Jason Gomez narrates his works through the concept of object, or transitional phenomenon, referring to a process of discovery of the objective world thanks to which every child extends a subjective and egocentric vision of the world to an objective and organized one.
This primary experience contains the sprout of imagination, and invites human beings to push themselves towards the discovery of the surrounding world through certain and secure objects.
That is how Jason Gomez imagines his sculptures: connective elements in the uncertain relation between the self and the outside world. The transitional object is first of all a bridge element between humans and their certainties – their language for instance – and what has been unknown to them until now.

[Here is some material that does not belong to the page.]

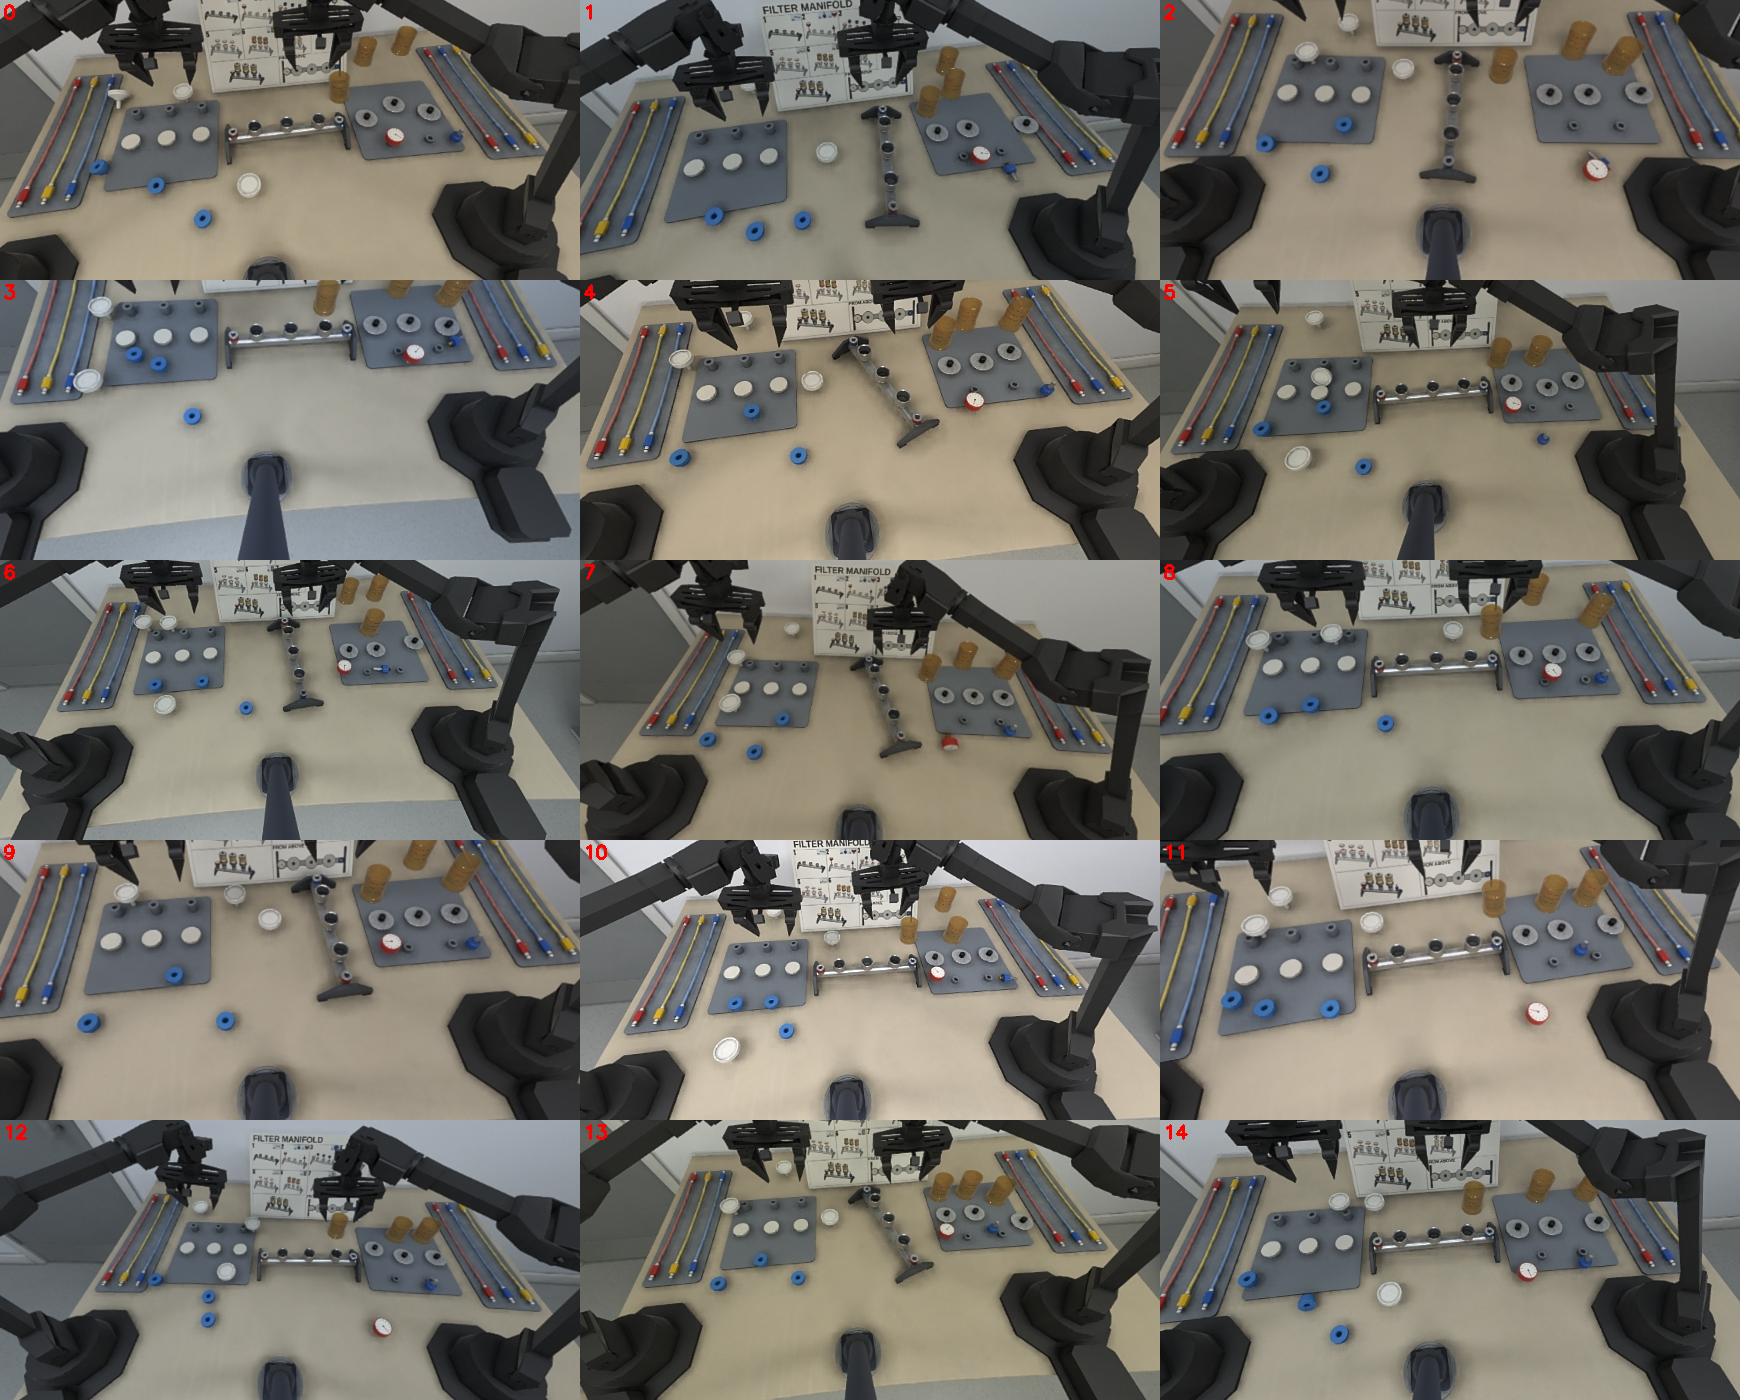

Connections, the actual handolds that appear here and there throughout the exhibition, behave as secure points through which we can imagine, and therefore build, an hybrid space, to which we could potentially add more strata and levels of association.
It is exactly in this terrain that Gomez’s “Farewell to the Past” takes place, becoming a possible transitional space for the artist and the spectator that, by trusting objects – handholds – that are still recognizable, move the imagination beyond common thinking. The primacy of human beings, of the species and the race, finds an incubating space for what could become a world of future alliances.